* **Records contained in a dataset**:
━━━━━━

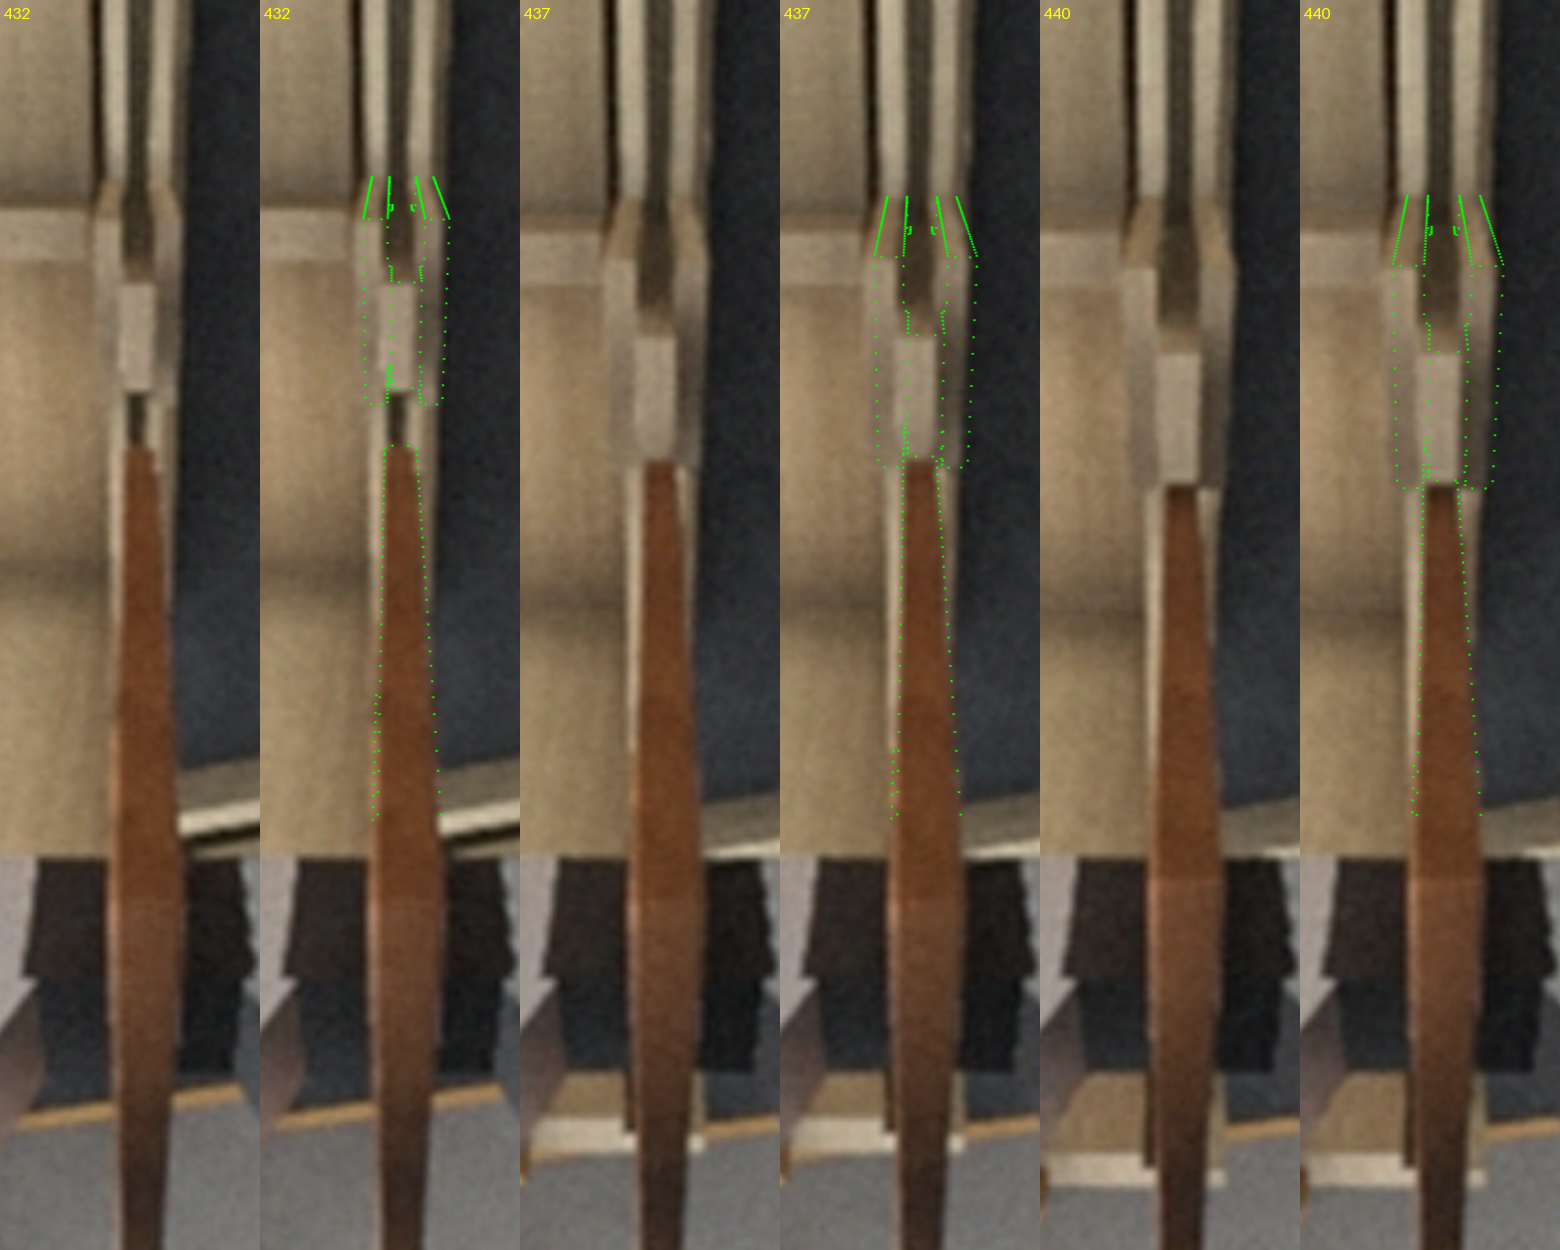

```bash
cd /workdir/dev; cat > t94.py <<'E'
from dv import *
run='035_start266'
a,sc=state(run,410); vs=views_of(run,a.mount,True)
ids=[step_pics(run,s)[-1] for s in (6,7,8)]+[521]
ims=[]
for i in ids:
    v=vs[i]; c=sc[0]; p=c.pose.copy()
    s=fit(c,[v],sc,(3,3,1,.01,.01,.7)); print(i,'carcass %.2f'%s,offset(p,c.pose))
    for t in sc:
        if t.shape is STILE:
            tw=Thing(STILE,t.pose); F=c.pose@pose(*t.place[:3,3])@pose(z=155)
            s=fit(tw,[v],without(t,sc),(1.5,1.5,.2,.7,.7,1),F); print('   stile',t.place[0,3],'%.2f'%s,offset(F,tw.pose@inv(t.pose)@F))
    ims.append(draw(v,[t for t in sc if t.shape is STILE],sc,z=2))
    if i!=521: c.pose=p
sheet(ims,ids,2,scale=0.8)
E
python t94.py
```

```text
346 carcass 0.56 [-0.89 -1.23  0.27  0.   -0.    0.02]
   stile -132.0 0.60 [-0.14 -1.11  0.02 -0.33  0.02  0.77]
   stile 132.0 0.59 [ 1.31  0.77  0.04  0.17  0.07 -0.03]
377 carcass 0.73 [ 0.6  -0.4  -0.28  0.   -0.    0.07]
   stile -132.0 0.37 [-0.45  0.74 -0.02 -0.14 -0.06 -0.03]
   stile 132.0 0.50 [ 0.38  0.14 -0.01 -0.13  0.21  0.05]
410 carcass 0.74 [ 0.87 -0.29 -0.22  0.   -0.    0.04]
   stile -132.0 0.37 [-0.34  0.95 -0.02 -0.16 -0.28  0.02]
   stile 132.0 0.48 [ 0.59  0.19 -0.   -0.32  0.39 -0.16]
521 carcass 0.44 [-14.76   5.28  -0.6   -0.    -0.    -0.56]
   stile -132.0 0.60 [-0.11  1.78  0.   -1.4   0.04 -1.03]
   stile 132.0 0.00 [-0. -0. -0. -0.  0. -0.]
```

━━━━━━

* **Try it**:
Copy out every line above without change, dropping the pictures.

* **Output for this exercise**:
```bash
cd /workdir/dev; cat > t94.py <<'E'
from dv import *
run='035_start266'
a,sc=state(run,410); vs=views_of(run,a.mount,True)
ids=[step_pics(run,s)[-1] for s in (6,7,8)]+[521]
ims=[]
for i in ids:
    v=vs[i]; c=sc[0]; p=c.pose.copy()
    s=fit(c,[v],sc,(3,3,1,.01,.01,.7)); print(i,'carcass %.2f'%s,offset(p,c.pose))
    for t in sc:
        if t.shape is STILE:
            tw=Thing(STILE,t.pose); F=c.pose@pose(*t.place[:3,3])@pose(z=155)
            s=fit(tw,[v],without(t,sc),(1.5,1.5,.2,.7,.7,1),F); print('   stile',t.place[0,3],'%.2f'%s,offset(F,tw.pose@inv(t.pose)@F))
    ims.append(draw(v,[t for t in sc if t.shape is STILE],sc,z=2))
    if i!=521: c.pose=p
sheet(ims,ids,2,scale=0.8)
E
python t94.py
```

```text
346 carcass 0.56 [-0.89 -1.23  0.27  0.   -0.    0.02]
   stile -132.0 0.60 [-0.14 -1.11  0.02 -0.33  0.02  0.77]
   stile 132.0 0.59 [ 1.31  0.77  0.04  0.17  0.07 -0.03]
377 carcass 0.73 [ 0.6  -0.4  -0.28  0.   -0.    0.07]
   stile -132.0 0.37 [-0.45  0.74 -0.02 -0.14 -0.06 -0.03]
   stile 132.0 0.50 [ 0.38  0.14 -0.01 -0.13  0.21  0.05]
410 carcass 0.74 [ 0.87 -0.29 -0.22  0.   -0.    0.04]
   stile -132.0 0.37 [-0.34  0.95 -0.02 -0.16 -0.28  0.02]
   stile 132.0 0.48 [ 0.59  0.19 -0.   -0.32  0.39 -0.16]
521 carcass 0.44 [-14.76   5.28  -0.6   -0.    -0.    -0.56]
   stile -132.0 0.60 [-0.11  1.78  0.   -1.4   0.04 -1.03]
   stile 132.0 0.00 [-0. -0. -0. -0.  0. -0.]
```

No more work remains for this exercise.